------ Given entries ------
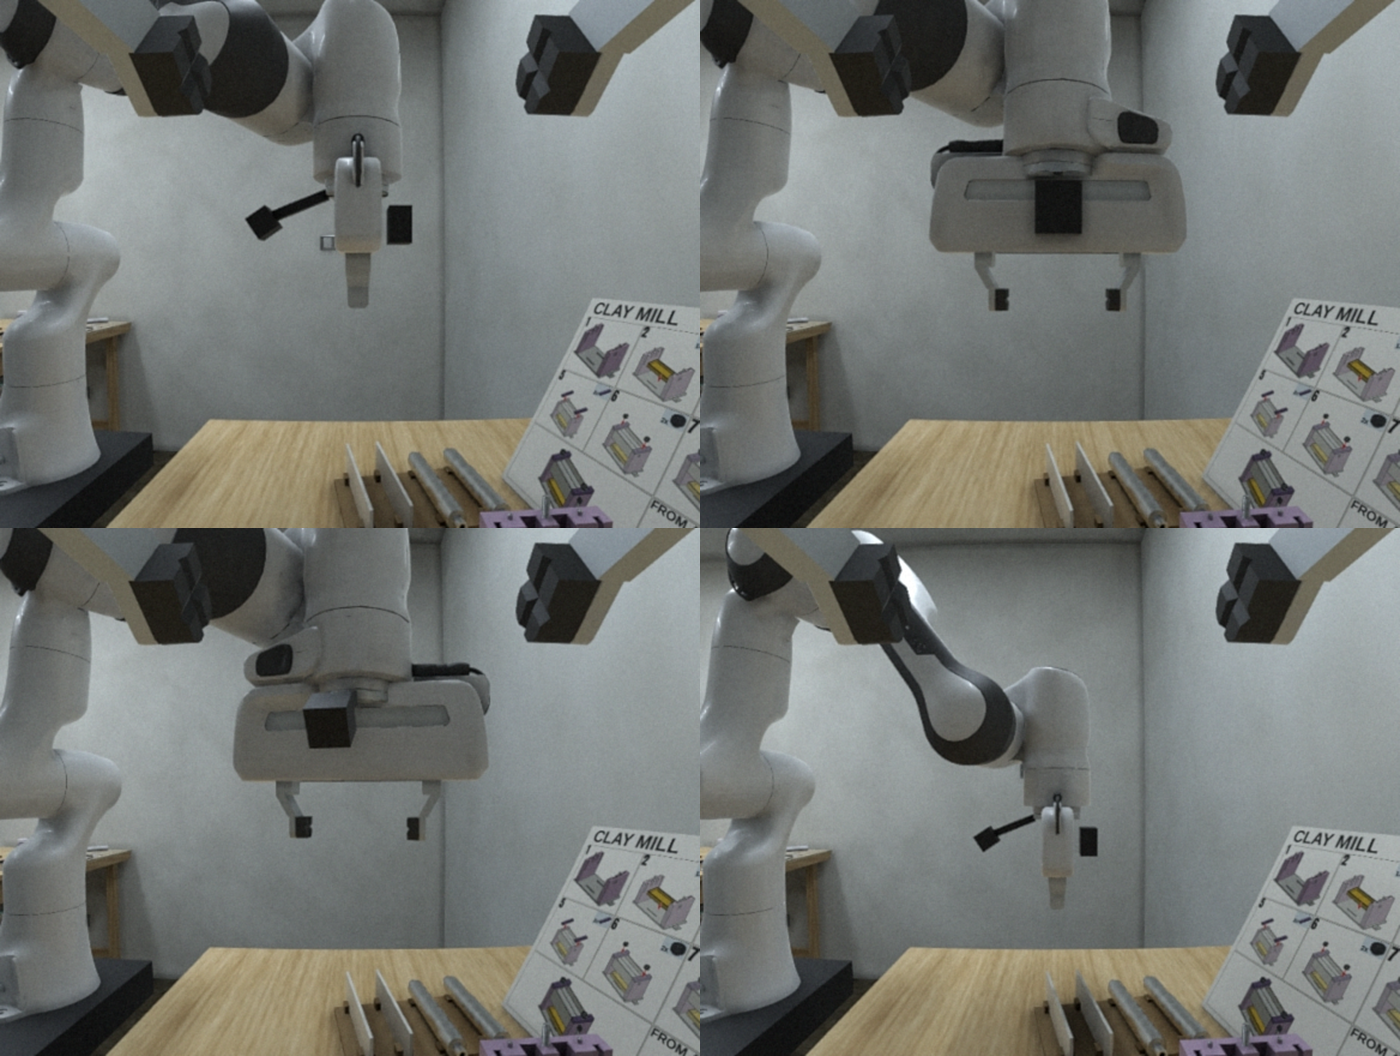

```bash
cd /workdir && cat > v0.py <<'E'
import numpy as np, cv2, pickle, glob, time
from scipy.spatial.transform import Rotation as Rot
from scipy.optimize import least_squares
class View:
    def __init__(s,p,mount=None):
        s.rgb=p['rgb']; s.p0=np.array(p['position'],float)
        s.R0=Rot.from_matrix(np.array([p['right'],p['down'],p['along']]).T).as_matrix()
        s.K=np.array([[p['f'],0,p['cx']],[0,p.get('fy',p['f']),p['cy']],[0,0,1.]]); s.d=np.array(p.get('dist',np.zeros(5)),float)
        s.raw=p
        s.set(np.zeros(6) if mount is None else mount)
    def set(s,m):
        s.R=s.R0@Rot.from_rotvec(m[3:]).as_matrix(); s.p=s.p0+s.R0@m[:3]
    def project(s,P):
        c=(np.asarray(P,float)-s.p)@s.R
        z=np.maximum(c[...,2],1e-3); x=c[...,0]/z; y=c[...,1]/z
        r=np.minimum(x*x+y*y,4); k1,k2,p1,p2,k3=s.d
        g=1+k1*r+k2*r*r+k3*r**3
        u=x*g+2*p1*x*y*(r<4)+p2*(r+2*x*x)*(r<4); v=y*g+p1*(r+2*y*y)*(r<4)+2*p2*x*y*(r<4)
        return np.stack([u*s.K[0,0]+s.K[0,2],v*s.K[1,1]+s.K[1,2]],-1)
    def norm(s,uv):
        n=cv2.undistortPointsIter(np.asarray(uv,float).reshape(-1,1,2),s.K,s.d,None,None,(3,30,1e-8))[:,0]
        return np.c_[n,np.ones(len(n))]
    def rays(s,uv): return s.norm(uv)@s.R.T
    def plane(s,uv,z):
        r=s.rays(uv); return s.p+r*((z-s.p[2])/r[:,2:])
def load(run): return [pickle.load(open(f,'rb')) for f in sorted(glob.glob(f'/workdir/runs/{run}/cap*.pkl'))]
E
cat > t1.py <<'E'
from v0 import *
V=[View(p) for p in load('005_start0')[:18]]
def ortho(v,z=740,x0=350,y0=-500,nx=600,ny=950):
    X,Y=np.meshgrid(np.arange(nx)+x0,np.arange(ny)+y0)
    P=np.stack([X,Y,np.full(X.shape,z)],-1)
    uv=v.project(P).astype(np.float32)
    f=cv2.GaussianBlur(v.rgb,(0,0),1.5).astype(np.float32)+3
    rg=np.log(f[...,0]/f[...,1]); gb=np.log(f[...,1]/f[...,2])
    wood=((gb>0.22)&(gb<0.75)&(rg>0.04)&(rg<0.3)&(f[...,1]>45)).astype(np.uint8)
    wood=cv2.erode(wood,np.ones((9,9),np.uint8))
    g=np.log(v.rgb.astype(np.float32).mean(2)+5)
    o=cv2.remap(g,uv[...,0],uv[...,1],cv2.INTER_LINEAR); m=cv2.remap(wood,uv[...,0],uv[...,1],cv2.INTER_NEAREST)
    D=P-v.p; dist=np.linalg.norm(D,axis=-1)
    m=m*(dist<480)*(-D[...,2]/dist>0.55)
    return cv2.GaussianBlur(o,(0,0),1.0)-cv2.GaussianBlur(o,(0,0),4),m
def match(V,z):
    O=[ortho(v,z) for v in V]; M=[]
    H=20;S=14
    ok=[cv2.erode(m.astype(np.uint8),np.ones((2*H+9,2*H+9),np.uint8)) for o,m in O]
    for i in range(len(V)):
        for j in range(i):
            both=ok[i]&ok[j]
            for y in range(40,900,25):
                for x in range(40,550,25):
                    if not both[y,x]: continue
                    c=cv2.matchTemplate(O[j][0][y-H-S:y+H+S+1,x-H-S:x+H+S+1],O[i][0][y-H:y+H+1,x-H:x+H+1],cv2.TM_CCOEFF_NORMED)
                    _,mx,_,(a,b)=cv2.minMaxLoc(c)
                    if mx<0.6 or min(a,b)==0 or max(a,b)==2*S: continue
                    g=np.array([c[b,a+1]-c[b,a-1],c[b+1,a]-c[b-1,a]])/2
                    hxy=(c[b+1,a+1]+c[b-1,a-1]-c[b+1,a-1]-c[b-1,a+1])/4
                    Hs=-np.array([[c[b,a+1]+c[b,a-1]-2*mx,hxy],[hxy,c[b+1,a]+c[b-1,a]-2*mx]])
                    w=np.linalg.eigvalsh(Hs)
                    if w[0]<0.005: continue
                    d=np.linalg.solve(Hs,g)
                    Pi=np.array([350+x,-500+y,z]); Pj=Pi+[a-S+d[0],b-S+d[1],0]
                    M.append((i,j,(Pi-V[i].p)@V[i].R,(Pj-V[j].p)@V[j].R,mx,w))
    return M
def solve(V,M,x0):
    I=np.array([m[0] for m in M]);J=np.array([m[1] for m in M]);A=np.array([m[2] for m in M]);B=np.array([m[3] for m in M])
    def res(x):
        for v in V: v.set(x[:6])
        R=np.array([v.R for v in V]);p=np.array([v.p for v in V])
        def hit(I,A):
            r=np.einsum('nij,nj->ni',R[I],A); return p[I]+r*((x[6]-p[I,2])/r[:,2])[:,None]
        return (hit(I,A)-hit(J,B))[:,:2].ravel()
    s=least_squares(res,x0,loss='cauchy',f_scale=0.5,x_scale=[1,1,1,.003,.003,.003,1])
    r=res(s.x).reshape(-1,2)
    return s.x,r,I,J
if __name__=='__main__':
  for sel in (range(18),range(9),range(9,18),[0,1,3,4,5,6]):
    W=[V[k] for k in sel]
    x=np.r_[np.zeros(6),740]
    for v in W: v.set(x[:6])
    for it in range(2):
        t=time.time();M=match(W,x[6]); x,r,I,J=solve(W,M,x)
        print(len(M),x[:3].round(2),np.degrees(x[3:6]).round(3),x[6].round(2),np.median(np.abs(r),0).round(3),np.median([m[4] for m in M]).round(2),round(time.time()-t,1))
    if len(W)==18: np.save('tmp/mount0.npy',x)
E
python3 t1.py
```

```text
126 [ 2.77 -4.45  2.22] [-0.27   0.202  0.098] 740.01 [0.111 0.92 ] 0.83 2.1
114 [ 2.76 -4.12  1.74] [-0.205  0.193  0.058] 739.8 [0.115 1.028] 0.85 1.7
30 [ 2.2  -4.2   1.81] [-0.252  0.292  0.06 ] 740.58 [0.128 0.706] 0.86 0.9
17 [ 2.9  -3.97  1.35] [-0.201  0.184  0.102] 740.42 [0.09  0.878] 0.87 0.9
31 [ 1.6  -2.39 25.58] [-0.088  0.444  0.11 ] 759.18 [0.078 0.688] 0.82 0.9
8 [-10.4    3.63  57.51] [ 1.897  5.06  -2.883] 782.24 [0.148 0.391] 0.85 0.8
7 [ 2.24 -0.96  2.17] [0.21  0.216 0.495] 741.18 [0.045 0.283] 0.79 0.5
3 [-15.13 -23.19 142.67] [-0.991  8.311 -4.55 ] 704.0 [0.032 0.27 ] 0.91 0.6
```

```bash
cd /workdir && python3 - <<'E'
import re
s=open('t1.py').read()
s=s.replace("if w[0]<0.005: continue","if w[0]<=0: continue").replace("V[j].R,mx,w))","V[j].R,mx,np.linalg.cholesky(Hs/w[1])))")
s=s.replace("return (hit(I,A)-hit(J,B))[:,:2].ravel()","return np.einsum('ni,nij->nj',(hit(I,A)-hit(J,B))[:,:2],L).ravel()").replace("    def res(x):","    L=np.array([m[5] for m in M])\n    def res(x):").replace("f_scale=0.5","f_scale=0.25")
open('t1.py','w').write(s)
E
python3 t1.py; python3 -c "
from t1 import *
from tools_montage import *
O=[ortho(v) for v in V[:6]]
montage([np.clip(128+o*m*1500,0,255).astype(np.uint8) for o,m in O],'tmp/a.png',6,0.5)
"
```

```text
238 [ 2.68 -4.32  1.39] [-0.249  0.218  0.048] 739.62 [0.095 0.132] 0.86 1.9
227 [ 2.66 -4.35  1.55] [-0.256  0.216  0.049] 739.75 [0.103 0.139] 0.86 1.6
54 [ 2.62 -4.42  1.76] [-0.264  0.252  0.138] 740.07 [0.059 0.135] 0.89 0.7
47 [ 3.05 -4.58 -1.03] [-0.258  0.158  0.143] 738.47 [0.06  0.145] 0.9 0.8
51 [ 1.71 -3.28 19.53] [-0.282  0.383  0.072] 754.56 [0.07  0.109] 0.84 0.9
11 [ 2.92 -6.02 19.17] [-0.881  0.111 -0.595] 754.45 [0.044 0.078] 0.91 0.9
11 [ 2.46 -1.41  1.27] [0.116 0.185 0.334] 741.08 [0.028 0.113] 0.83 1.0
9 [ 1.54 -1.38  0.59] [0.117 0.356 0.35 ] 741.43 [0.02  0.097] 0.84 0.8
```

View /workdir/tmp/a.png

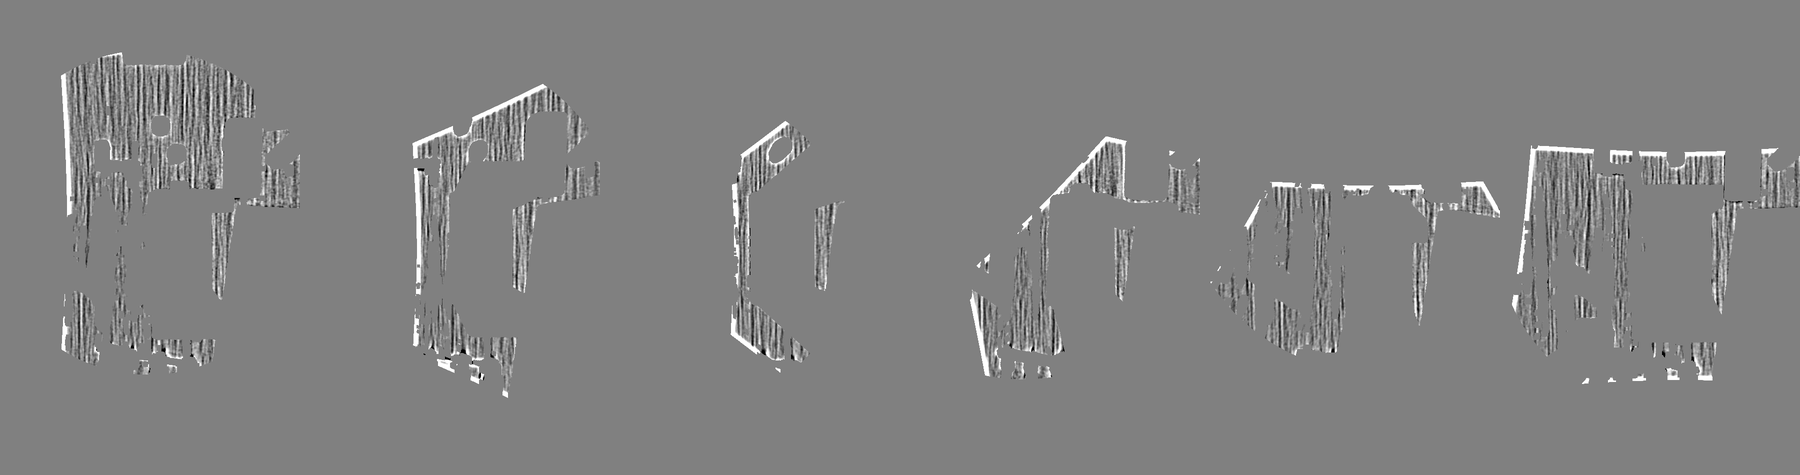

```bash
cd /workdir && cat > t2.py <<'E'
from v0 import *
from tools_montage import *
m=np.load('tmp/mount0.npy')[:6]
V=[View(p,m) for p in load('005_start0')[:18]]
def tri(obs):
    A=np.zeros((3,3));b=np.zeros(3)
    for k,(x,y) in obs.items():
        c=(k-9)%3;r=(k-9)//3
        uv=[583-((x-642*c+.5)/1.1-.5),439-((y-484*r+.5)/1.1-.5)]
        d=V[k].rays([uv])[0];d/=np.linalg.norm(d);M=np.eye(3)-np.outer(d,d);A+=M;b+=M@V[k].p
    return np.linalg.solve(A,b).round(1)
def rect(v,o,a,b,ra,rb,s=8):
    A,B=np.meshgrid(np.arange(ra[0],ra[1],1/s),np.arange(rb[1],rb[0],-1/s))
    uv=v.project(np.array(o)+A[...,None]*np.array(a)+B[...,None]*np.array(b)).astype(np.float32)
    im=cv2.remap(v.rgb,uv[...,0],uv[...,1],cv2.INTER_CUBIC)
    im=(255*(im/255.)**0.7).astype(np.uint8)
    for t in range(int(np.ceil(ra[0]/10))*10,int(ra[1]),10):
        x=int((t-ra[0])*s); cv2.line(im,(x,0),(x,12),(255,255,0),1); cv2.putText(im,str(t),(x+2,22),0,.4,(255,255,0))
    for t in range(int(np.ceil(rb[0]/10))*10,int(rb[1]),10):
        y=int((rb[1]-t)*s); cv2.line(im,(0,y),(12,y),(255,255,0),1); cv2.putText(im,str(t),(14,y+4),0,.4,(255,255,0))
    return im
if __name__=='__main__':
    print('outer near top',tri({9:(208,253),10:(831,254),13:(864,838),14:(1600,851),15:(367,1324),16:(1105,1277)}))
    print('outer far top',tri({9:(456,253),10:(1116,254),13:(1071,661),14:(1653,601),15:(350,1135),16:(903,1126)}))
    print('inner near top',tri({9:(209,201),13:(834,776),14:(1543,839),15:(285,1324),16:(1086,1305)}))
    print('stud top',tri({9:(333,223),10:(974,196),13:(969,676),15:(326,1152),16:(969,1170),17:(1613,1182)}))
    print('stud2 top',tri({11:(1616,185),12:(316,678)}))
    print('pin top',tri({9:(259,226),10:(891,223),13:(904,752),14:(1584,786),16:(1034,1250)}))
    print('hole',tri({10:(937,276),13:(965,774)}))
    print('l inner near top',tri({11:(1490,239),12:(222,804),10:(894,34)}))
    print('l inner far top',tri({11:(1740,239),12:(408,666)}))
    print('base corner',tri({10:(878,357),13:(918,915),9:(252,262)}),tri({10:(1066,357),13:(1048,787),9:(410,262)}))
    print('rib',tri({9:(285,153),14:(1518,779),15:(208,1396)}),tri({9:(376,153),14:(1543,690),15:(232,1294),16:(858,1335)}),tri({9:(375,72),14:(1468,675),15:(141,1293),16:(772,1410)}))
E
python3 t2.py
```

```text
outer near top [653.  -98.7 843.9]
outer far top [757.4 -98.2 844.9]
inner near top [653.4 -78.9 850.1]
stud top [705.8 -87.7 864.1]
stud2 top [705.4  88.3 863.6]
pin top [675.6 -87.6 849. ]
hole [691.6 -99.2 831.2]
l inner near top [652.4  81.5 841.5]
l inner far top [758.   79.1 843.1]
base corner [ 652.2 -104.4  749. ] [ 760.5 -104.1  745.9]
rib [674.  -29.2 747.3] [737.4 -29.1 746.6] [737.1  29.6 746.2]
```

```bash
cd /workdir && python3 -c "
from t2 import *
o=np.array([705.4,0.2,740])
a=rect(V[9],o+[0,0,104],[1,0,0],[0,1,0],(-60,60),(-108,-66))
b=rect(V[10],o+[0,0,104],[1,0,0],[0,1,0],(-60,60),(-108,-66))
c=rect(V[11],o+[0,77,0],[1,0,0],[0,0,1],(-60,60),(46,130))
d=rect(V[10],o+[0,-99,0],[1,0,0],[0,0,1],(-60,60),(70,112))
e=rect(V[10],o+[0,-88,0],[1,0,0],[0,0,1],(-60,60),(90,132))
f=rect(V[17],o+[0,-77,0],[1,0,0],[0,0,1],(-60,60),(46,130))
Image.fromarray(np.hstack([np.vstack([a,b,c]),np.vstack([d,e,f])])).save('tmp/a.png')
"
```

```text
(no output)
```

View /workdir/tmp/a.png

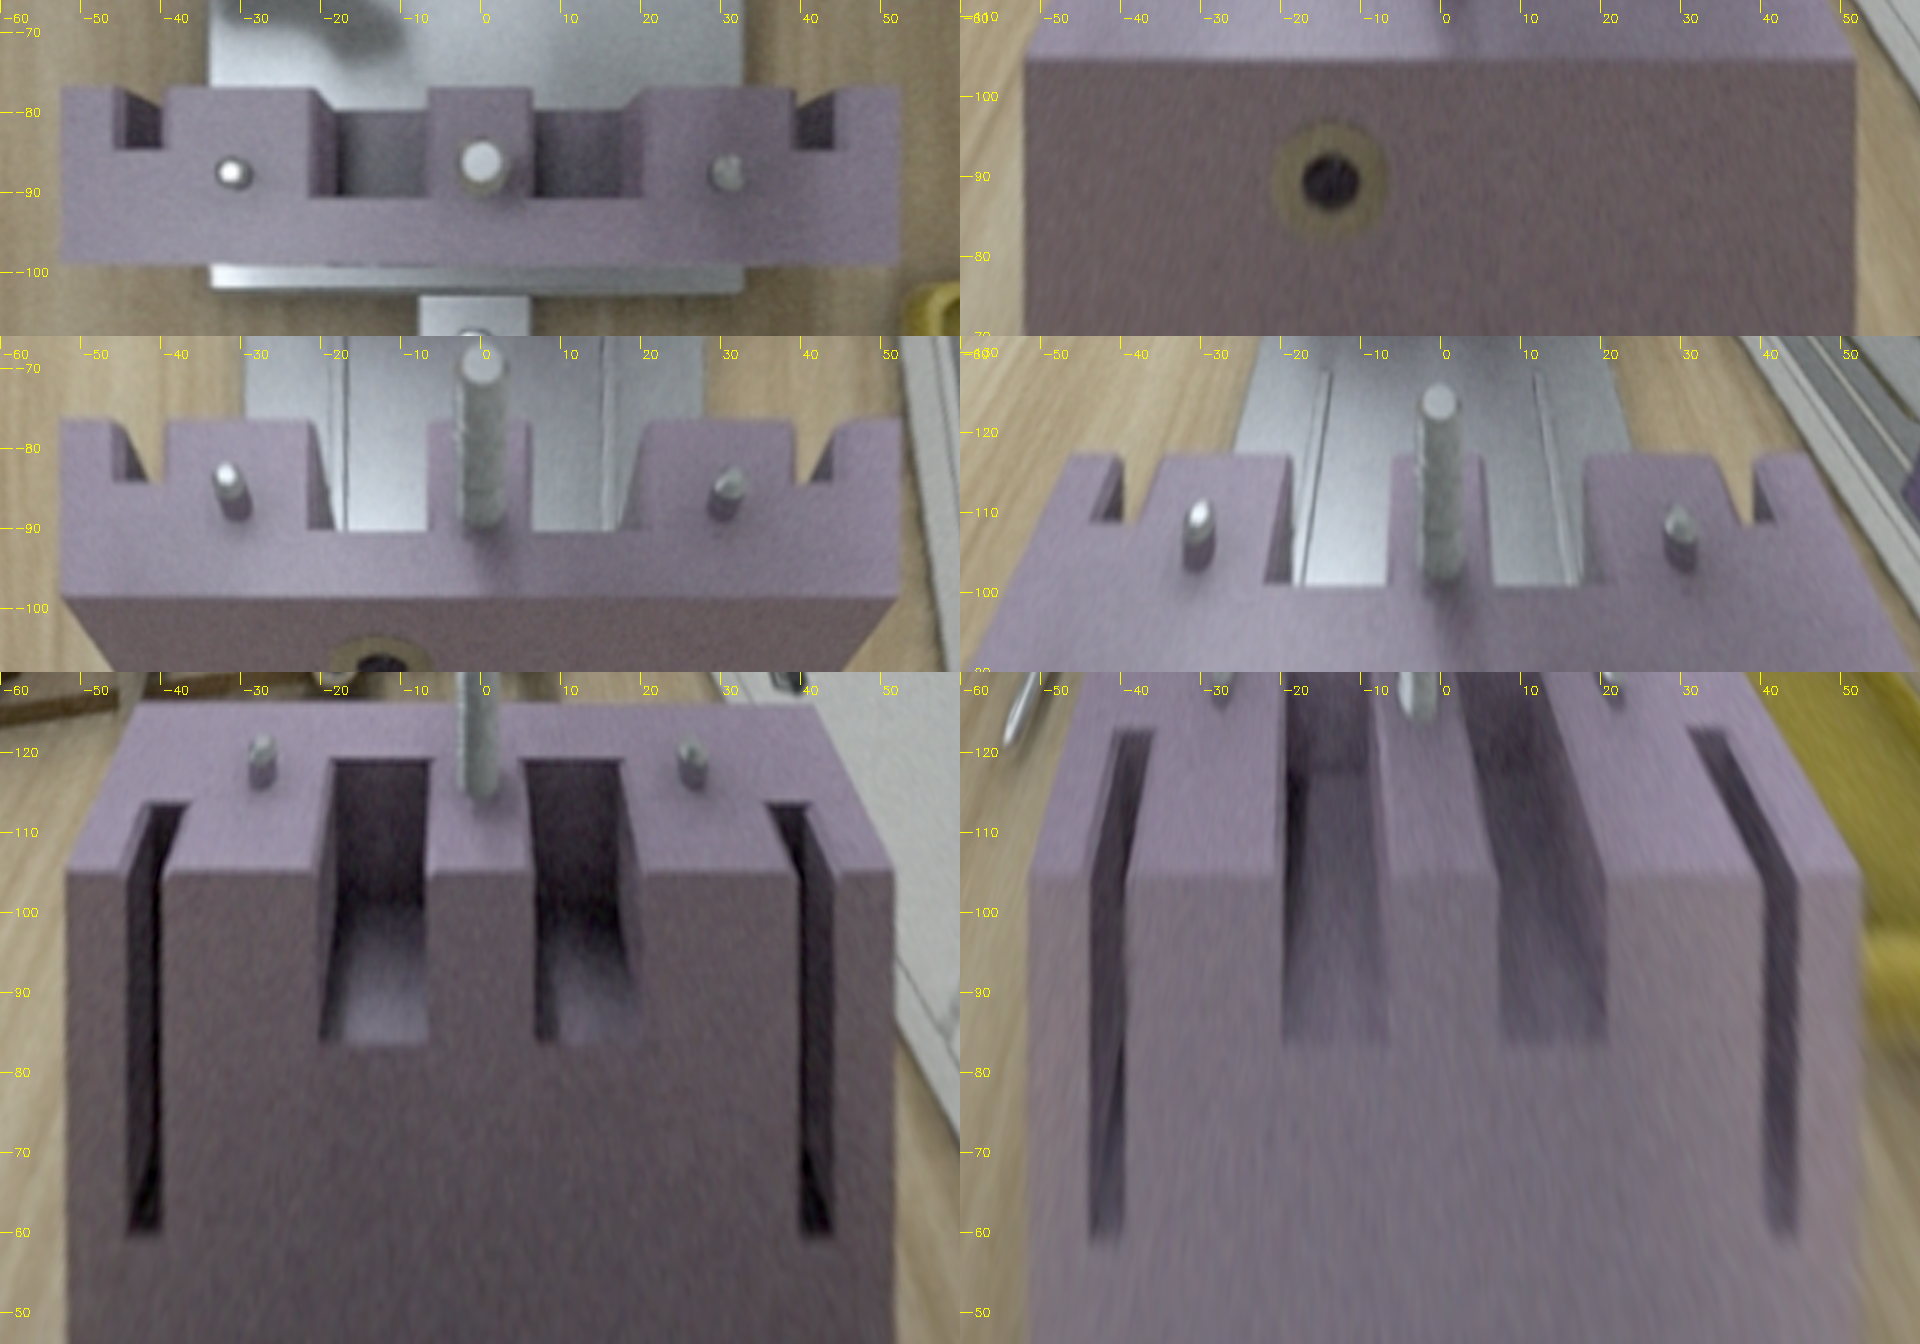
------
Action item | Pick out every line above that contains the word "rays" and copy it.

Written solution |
    def rays(s,uv): return s.norm(uv)@s.R.T
        r=s.rays(uv); return s.p+r*((z-s.p[2])/r[:,2:])
        d=V[k].rays([uv])[0];d/=np.linalg.norm(d);M=np.eye(3)-np.outer(d,d);A+=M;b+=M@V[k].p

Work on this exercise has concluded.